Bereits 1968 wurde in Schleswig-Holstein die „Projektgruppe Seeadlerschutz“ gegründet, um die letzten westdeutschen Exemplare unseres Wappenvogels zu retten. Es waren nicht mehr als eine Handvoll Brutpaare, allesamt angesiedelt im nördlichsten Bundesland, von denen jedoch nur ein einziges erfolgreich brütete. Engagierte Natur-schützer gingen in den Wald und bewahrten die einzelnen Horste vor Störungen. Anfang der 1970er Jahre folgte das Verbot des Insektizids DDT, das über die Nahrungskette zu besonders dünnen Eischalen geführt hatte, die während der Brut zerbrachen. In Deutschland gibt es heute wieder rund 850 Brutpaare des größten unserer Greifvögel, hauptsächlich in Mecklenburg-Vorpommern. 

Kegelrobbe

Noch in den 1970er Jahren galt das größte Raubtier Deutschlands als fast ausgestorben. Konsequenter Schutz führte dazu, dass im Winter 1996/97 ein Jungtier auf Helgoland geboren wurde. Seitdem haben sich im Wattenmeer wieder mehr als 5400 Tiere der atlantischen Popu-lation angesiedelt und an den Stränden Helgolands zuletzt fast 700 Baby-Robben das Licht der Welt erblickt. In der Wurfsaison 2021/22 gab es einen neuen Geburtenrekord. Auch die Baltische Kegelrobbe im Ostseeraum erholt sich nach Einstellung der Jagd. Seit 2005 leben durchgängig bis zu 300 Tiere im Greifswalder Bodden, 2018 konnte nach rund einhundert Jahren eine Geburt am Kap Arkona auf Rügen nachgewiesen werden. 

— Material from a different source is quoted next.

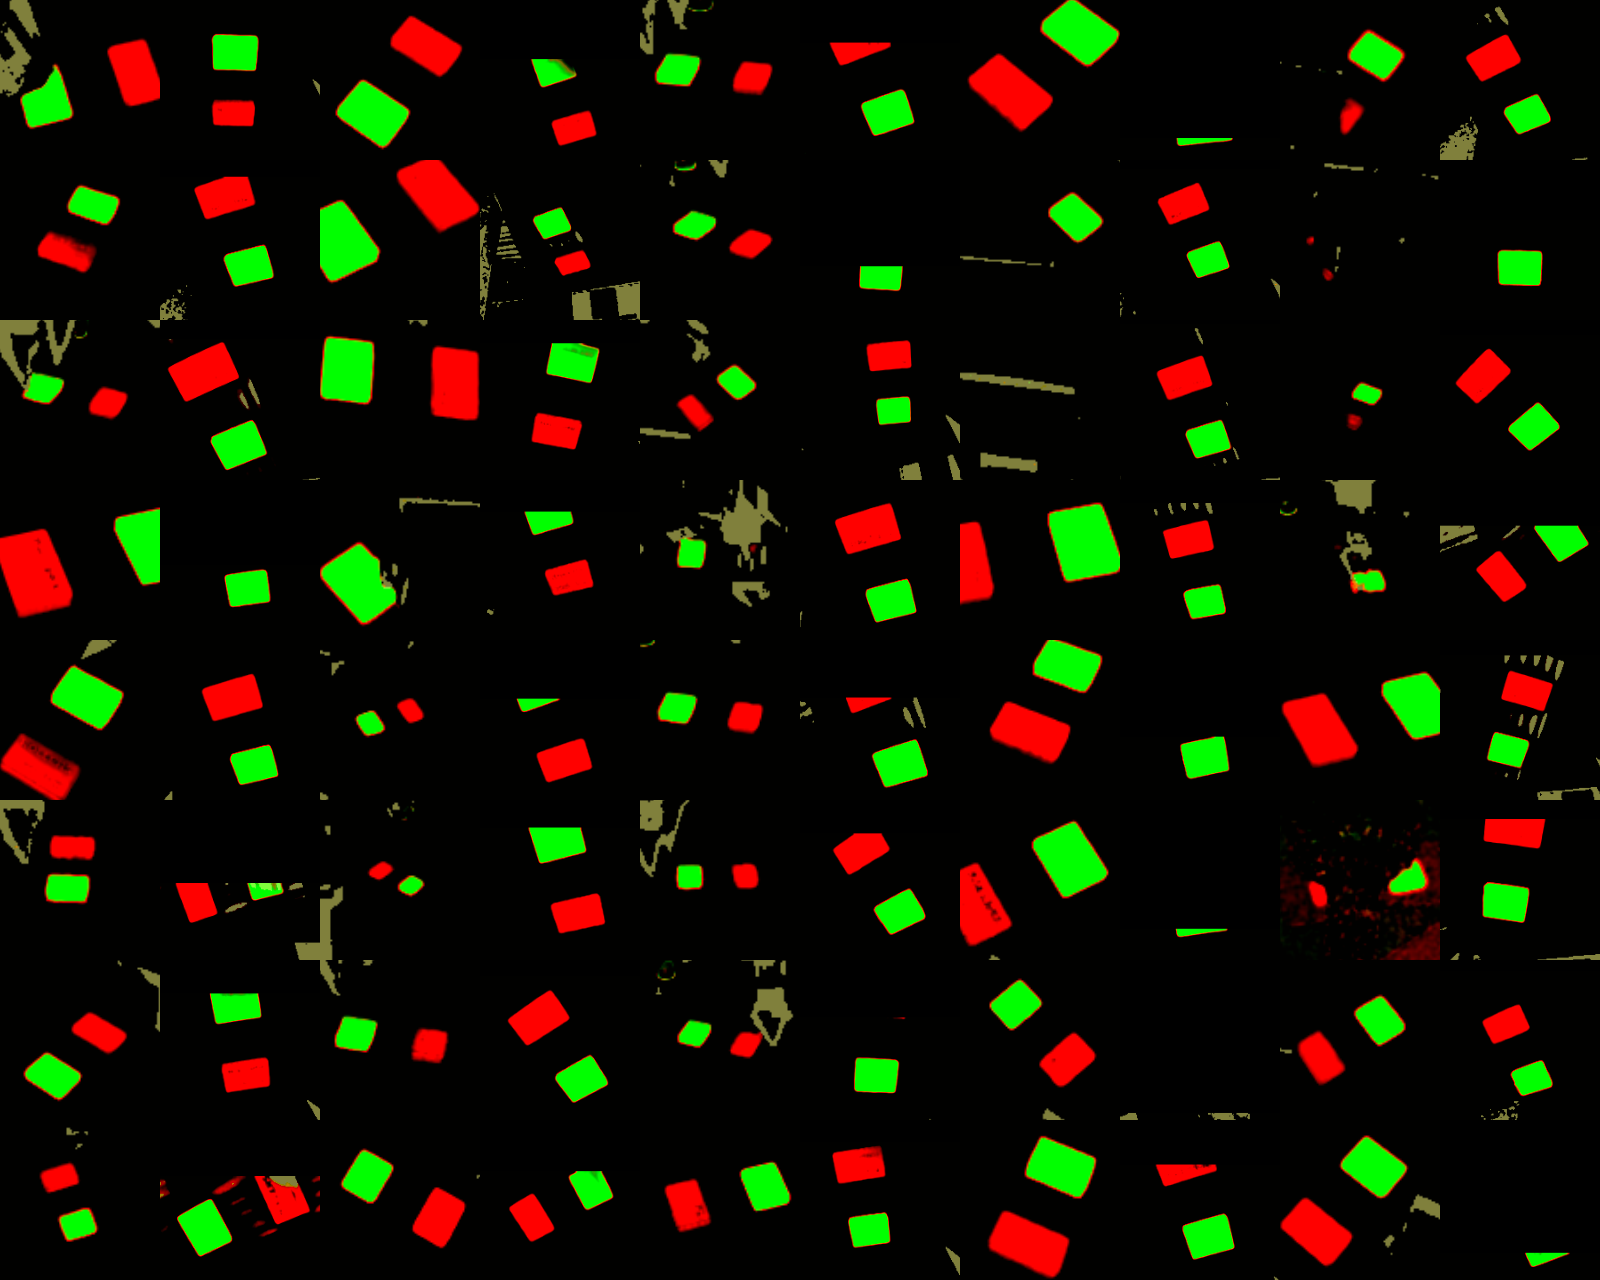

Seltene Besucher kommen in den Norden

(Foto: Jannik Peters)

Nachdem es nicht mehr als drei einzelne Beobachtungen in deutschen Nordseegewässern weitab vor der Küste gegeben hatte, kam in den Sommermonaten von 2014 bis 2019 regelmäßig ein Schwarzbrauenalbatros zu Besuch nach Helgoland und ans Rantumbecken auf Sylt. Diese Hochseevögel mit einer Flügelspannweite von bis zu 2,50 Metern leben regulär in der windreichsten Region der Erde über den Ozeanen der Südhalbkugel. Die größte Brutkolonie mit rund 500.000 Paaren befindet sich auf den Falklandinseln. Am 7. September letzten Jahres ließ sich nach 1998 erstmals wieder ein Walross im Wattenmeer blicken. Das aus der Arktis, vermutlich von Spitzbergen stammende und später „Freya“ genannte Tier war vor Baltrum aufgetaucht und stattete in den folgenden Tagen auch Spiekeroog, Wangerooge und Borkum einen Besuch ab, bevor es in die Niederlande weiterzog. Noch bis November 2021 war es die Attraktion des Hafens von Den Helder. Erst im Januar dieses Jahres haben Naturschutzwarte auf der Insel Wangerooge zwei seltene Kurzschnäuzige Seepferdchen entdeckt. Ein einzigartiger Fund, denn auch wenn die Tiere leblos waren, lassen gleich zwei angespülte Tierchen eine Erholung des Bestandes vermuten. Denn eigentlich sind Seepferdchen bereits seit 1930 aus der Nordsee verschwunden – Aufgrund einer Pilzinfektion des Seegrases hatten sie damals auf einen Schlag ihren Lebensraum verloren.